Text and Data Mining exception in France

On October 7, 2016, a Law for a digital Republic ("Loi pour une république numérique") was adopted in France. As expected, thanks to the intervention of the Parliament in the text of the bill, the document contains TDM exceptions which have been introduced in the Intellectual Property Code (Code de la Propriété Intellectuelle, CPI), effective immediately.

According to art.
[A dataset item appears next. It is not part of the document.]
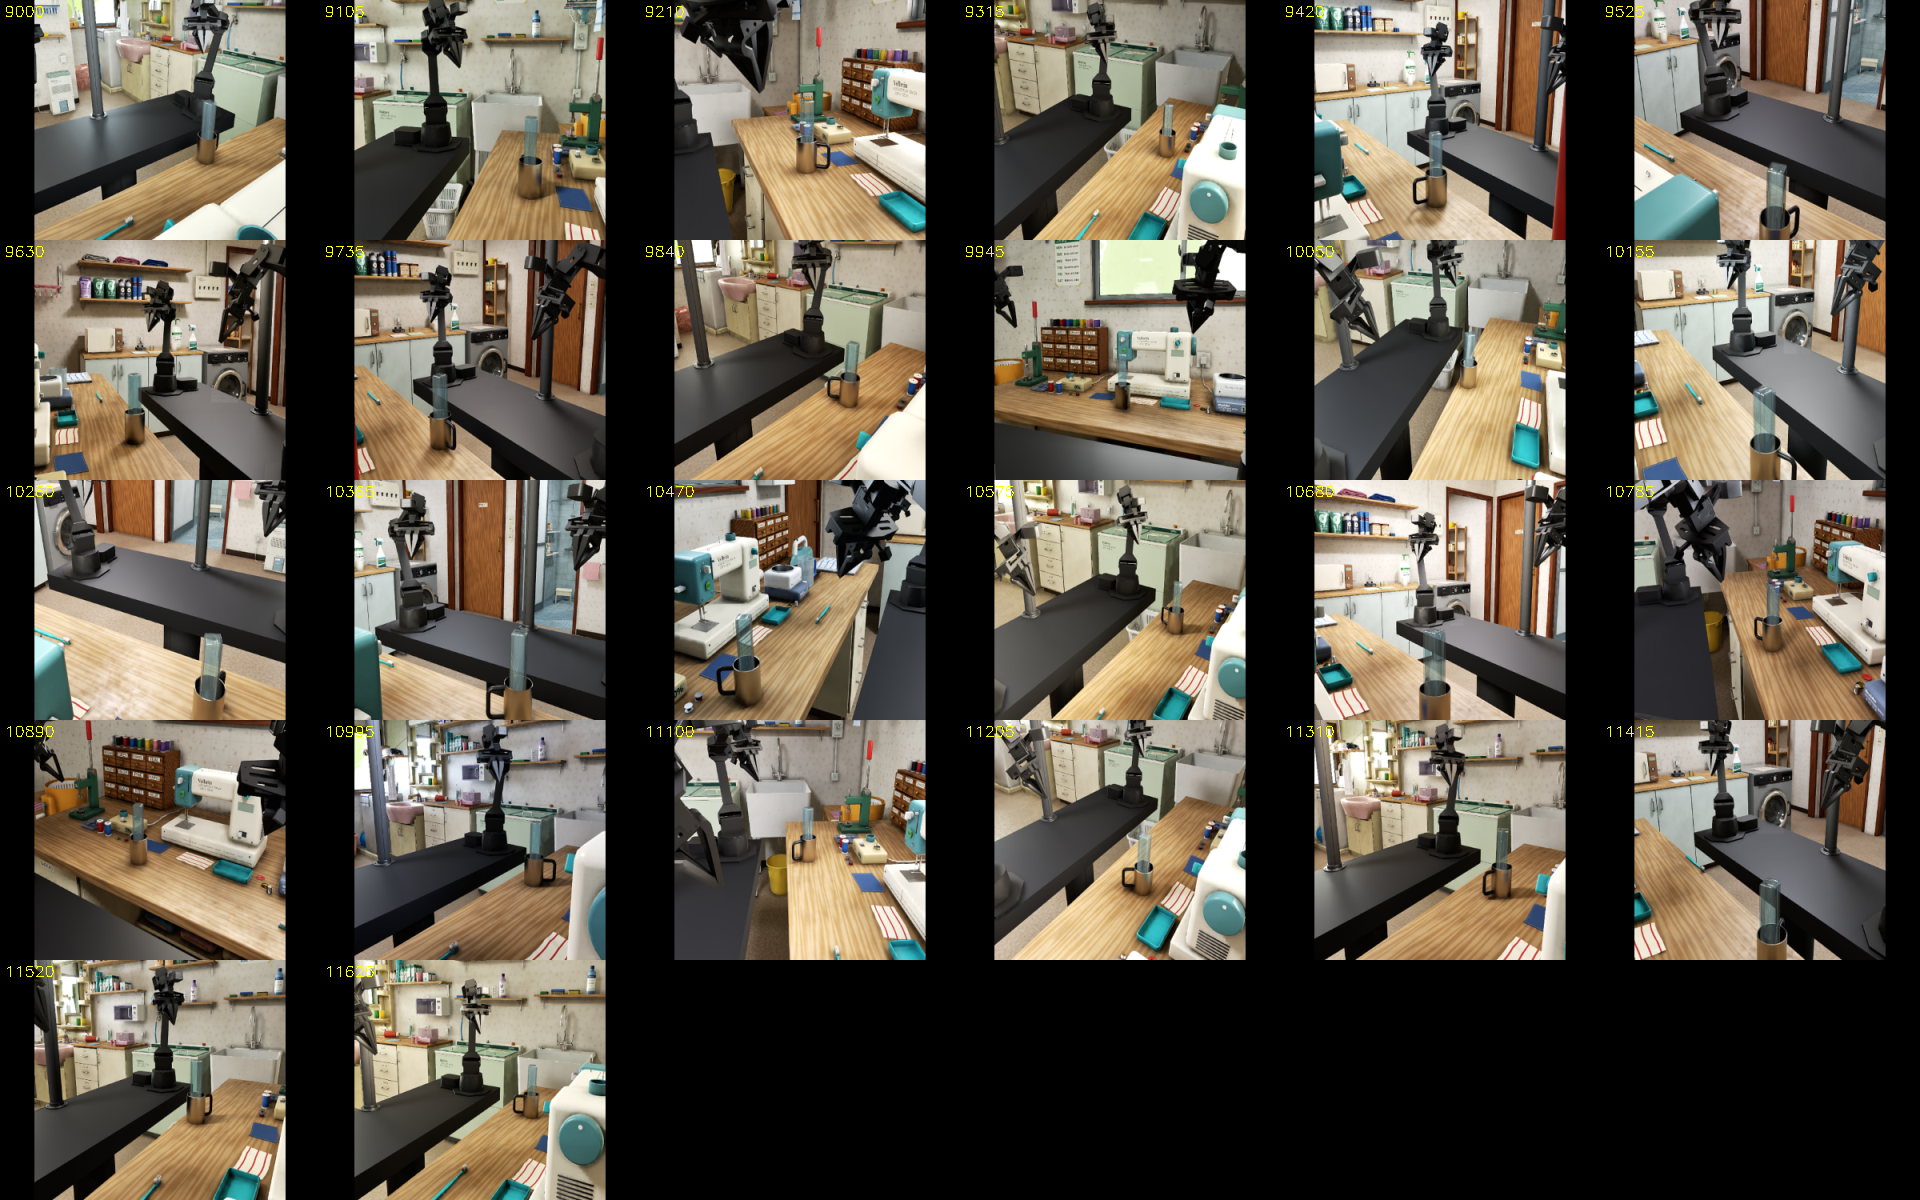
L. 122-5, 10° of the CPI, the rightsholders cannot forbid “Copies and digital reproductions made from a lawful source for the purposes of mining text and data included in or associated with scientific publications, for public research purposes, excluding all commercial purposes” [translation - PK]. The details related to the application of this new rule are to be regulated by a decree which is expected to appear within the next six months. Until then, the provision remains a dead letter. It is interesting, however, that the text does not speak about “lawful access” or “lawful user”, but instead focuses on the lawfulness of the source itself. The exception, however, is limited to “public research” (i.e., probably, research carried out by public organisations) and to data “included in or associated with scientific publications”.

Interestingly, a similar (yet different) provision has also been adopted regarding the sui generis database right. According to art. L. 342-3°, the rightsholder cannot forbid “Copies and digital reproductions of a database by a lawful user, made for the purposes of mining text and data included in or associated with scientific publications, for research purposes, excluding all commercial purposes. Archiving and communication of technical copies made during the process, after the completion of the research project for which they were made, is guaranteed by an organisation designated by decree. Other copies and reproductions are deleted”. This text is rather enigmatic (especially in the context of art. 9 of the Database Directive) and its interpretation will not be an easy task.